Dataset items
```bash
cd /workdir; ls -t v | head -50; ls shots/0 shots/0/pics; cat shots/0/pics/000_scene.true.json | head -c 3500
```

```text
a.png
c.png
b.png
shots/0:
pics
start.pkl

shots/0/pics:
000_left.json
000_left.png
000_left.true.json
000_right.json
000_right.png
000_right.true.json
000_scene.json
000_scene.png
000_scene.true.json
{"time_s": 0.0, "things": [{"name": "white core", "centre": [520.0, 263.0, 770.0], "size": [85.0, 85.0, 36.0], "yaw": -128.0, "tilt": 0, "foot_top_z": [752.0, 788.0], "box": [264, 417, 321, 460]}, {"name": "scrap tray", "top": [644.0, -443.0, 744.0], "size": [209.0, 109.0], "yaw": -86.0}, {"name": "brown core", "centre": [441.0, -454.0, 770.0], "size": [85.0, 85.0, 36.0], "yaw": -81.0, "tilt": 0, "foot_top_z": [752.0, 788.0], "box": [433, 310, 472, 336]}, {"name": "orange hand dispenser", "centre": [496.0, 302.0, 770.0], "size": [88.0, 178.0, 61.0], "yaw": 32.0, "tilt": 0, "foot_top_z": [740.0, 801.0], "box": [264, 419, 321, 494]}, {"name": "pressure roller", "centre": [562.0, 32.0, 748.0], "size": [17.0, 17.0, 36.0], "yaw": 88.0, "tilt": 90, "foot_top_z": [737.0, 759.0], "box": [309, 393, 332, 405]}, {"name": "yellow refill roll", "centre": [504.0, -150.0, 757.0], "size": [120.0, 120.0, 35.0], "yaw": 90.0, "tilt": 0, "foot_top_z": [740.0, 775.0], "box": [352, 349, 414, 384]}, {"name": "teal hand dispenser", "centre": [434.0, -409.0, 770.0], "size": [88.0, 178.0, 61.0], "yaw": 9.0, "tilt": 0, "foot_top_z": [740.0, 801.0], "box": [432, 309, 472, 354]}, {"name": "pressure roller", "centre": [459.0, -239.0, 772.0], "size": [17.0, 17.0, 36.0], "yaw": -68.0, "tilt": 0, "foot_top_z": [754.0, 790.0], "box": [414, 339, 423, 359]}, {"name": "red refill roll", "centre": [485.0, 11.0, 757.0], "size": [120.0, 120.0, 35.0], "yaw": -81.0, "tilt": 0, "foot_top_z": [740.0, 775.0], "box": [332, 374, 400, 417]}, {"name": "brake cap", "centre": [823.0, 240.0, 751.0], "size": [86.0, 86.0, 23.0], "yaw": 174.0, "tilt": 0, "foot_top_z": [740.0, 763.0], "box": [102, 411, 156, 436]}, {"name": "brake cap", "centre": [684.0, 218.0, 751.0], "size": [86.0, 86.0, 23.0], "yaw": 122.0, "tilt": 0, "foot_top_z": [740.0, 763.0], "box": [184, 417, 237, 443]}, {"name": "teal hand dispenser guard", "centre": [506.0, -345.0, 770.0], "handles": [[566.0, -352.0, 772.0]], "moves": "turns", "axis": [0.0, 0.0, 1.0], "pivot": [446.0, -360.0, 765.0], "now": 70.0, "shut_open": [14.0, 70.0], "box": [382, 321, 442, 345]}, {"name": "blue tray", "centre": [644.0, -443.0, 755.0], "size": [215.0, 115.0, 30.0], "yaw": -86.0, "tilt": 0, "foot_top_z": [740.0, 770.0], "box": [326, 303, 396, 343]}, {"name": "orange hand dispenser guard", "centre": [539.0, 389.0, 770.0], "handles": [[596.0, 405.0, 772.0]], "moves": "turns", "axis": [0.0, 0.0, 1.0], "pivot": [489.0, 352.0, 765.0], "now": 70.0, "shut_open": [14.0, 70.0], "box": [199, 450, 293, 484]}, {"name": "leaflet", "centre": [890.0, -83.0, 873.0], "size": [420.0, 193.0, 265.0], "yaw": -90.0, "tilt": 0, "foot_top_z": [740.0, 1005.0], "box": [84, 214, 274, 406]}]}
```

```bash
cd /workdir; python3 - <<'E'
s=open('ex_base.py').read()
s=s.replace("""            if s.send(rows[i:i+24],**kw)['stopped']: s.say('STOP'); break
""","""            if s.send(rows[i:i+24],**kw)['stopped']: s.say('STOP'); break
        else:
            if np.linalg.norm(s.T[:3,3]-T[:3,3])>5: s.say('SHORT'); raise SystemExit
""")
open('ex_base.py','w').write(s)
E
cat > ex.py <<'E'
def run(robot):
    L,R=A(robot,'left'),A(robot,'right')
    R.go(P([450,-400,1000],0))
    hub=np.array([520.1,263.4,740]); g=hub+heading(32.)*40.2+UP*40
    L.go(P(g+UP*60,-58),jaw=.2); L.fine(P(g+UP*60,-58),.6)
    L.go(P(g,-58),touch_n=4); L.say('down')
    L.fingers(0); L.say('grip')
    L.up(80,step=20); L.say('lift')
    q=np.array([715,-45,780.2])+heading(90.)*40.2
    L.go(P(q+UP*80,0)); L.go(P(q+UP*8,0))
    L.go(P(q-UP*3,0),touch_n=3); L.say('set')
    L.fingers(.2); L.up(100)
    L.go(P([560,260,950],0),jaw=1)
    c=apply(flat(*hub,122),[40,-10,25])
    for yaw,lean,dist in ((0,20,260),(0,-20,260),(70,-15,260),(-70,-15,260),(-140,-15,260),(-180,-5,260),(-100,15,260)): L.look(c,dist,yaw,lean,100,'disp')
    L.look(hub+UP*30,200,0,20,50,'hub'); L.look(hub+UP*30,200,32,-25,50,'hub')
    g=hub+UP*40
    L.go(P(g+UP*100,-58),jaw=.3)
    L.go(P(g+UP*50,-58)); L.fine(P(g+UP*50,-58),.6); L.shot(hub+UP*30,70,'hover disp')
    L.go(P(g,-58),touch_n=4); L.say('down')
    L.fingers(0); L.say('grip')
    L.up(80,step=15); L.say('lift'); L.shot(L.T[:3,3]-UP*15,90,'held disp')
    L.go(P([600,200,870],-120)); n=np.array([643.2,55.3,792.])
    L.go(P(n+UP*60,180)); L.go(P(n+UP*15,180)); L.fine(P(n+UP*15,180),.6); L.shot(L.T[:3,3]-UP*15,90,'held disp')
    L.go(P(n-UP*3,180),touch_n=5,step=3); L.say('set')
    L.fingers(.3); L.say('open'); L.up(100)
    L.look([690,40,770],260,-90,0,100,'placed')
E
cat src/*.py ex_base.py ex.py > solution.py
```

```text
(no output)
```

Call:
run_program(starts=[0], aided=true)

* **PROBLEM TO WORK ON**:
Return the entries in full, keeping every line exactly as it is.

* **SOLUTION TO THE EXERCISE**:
```bash
cd /workdir; ls -t v | head -50; ls shots/0 shots/0/pics; cat shots/0/pics/000_scene.true.json | head -c 3500
```

```text
a.png
c.png
b.png
shots/0:
pics
start.pkl

shots/0/pics:
000_left.json
000_left.png
000_left.true.json
000_right.json
000_right.png
000_right.true.json
000_scene.json
000_scene.png
000_scene.true.json
{"time_s": 0.0, "things": [{"name": "white core", "centre": [520.0, 263.0, 770.0], "size": [85.0, 85.0, 36.0], "yaw": -128.0, "tilt": 0, "foot_top_z": [752.0, 788.0], "box": [264, 417, 321, 460]}, {"name": "scrap tray", "top": [644.0, -443.0, 744.0], "size": [209.0, 109.0], "yaw": -86.0}, {"name": "brown core", "centre": [441.0, -454.0, 770.0], "size": [85.0, 85.0, 36.0], "yaw": -81.0, "tilt": 0, "foot_top_z": [752.0, 788.0], "box": [433, 310, 472, 336]}, {"name": "orange hand dispenser", "centre": [496.0, 302.0, 770.0], "size": [88.0, 178.0, 61.0], "yaw": 32.0, "tilt": 0, "foot_top_z": [740.0, 801.0], "box": [264, 419, 321, 494]}, {"name": "pressure roller", "centre": [562.0, 32.0, 748.0], "size": [17.0, 17.0, 36.0], "yaw": 88.0, "tilt": 90, "foot_top_z": [737.0, 759.0], "box": [309, 393, 332, 405]}, {"name": "yellow refill roll", "centre": [504.0, -150.0, 757.0], "size": [120.0, 120.0, 35.0], "yaw": 90.0, "tilt": 0, "foot_top_z": [740.0, 775.0], "box": [352, 349, 414, 384]}, {"name": "teal hand dispenser", "centre": [434.0, -409.0, 770.0], "size": [88.0, 178.0, 61.0], "yaw": 9.0, "tilt": 0, "foot_top_z": [740.0, 801.0], "box": [432, 309, 472, 354]}, {"name": "pressure roller", "centre": [459.0, -239.0, 772.0], "size": [17.0, 17.0, 36.0], "yaw": -68.0, "tilt": 0, "foot_top_z": [754.0, 790.0], "box": [414, 339, 423, 359]}, {"name": "red refill roll", "centre": [485.0, 11.0, 757.0], "size": [120.0, 120.0, 35.0], "yaw": -81.0, "tilt": 0, "foot_top_z": [740.0, 775.0], "box": [332, 374, 400, 417]}, {"name": "brake cap", "centre": [823.0, 240.0, 751.0], "size": [86.0, 86.0, 23.0], "yaw": 174.0, "tilt": 0, "foot_top_z": [740.0, 763.0], "box": [102, 411, 156, 436]}, {"name": "brake cap", "centre": [684.0, 218.0, 751.0], "size": [86.0, 86.0, 23.0], "yaw": 122.0, "tilt": 0, "foot_top_z": [740.0, 763.0], "box": [184, 417, 237, 443]}, {"name": "teal hand dispenser guard", "centre": [506.0, -345.0, 770.0], "handles": [[566.0, -352.0, 772.0]], "moves": "turns", "axis": [0.0, 0.0, 1.0], "pivot": [446.0, -360.0, 765.0], "now": 70.0, "shut_open": [14.0, 70.0], "box": [382, 321, 442, 345]}, {"name": "blue tray", "centre": [644.0, -443.0, 755.0], "size": [215.0, 115.0, 30.0], "yaw": -86.0, "tilt": 0, "foot_top_z": [740.0, 770.0], "box": [326, 303, 396, 343]}, {"name": "orange hand dispenser guard", "centre": [539.0, 389.0, 770.0], "handles": [[596.0, 405.0, 772.0]], "moves": "turns", "axis": [0.0, 0.0, 1.0], "pivot": [489.0, 352.0, 765.0], "now": 70.0, "shut_open": [14.0, 70.0], "box": [199, 450, 293, 484]}, {"name": "leaflet", "centre": [890.0, -83.0, 873.0], "size": [420.0, 193.0, 265.0], "yaw": -90.0, "tilt": 0, "foot_top_z": [740.0, 1005.0], "box": [84, 214, 274, 406]}]}
```

```bash
cd /workdir; python3 - <<'E'
s=open('ex_base.py').read()
s=s.replace("""            if s.send(rows[i:i+24],**kw)['stopped']: s.say('STOP'); break
""","""            if s.send(rows[i:i+24],**kw)['stopped']: s.say('STOP'); break
        else:
            if np.linalg.norm(s.T[:3,3]-T[:3,3])>5: s.say('SHORT'); raise SystemExit
""")
open('ex_base.py','w').write(s)
E
cat > ex.py <<'E'
def run(robot):
    L,R=A(robot,'left'),A(robot,'right')
    R.go(P([450,-400,1000],0))
    hub=np.array([520.1,263.4,740]); g=hub+heading(32.)*40.2+UP*40
    L.go(P(g+UP*60,-58),jaw=.2); L.fine(P(g+UP*60,-58),.6)
    L.go(P(g,-58),touch_n=4); L.say('down')
    L.fingers(0); L.say('grip')
    L.up(80,step=20); L.say('lift')
    q=np.array([715,-45,780.2])+heading(90.)*40.2
    L.go(P(q+UP*80,0)); L.go(P(q+UP*8,0))
    L.go(P(q-UP*3,0),touch_n=3); L.say('set')
    L.fingers(.2); L.up(100)
    L.go(P([560,260,950],0),jaw=1)
    c=apply(flat(*hub,122),[40,-10,25])
    for yaw,lean,dist in ((0,20,260),(0,-20,260),(70,-15,260),(-70,-15,260),(-140,-15,260),(-180,-5,260),(-100,15,260)): L.look(c,dist,yaw,lean,100,'disp')
    L.look(hub+UP*30,200,0,20,50,'hub'); L.look(hub+UP*30,200,32,-25,50,'hub')
    g=hub+UP*40
    L.go(P(g+UP*100,-58),jaw=.3)
    L.go(P(g+UP*50,-58)); L.fine(P(g+UP*50,-58),.6); L.shot(hub+UP*30,70,'hover disp')
    L.go(P(g,-58),touch_n=4); L.say('down')
    L.fingers(0); L.say('grip')
    L.up(80,step=15); L.say('lift'); L.shot(L.T[:3,3]-UP*15,90,'held disp')
    L.go(P([600,200,870],-120)); n=np.array([643.2,55.3,792.])
    L.go(P(n+UP*60,180)); L.go(P(n+UP*15,180)); L.fine(P(n+UP*15,180),.6); L.shot(L.T[:3,3]-UP*15,90,'held disp')
    L.go(P(n-UP*3,180),touch_n=5,step=3); L.say('set')
    L.fingers(.3); L.say('open'); L.up(100)
    L.look([690,40,770],260,-90,0,100,'placed')
E
cat src/*.py ex_base.py ex.py > solution.py
```

```text
(no output)
```

Call:
run_program(starts=[0], aided=true)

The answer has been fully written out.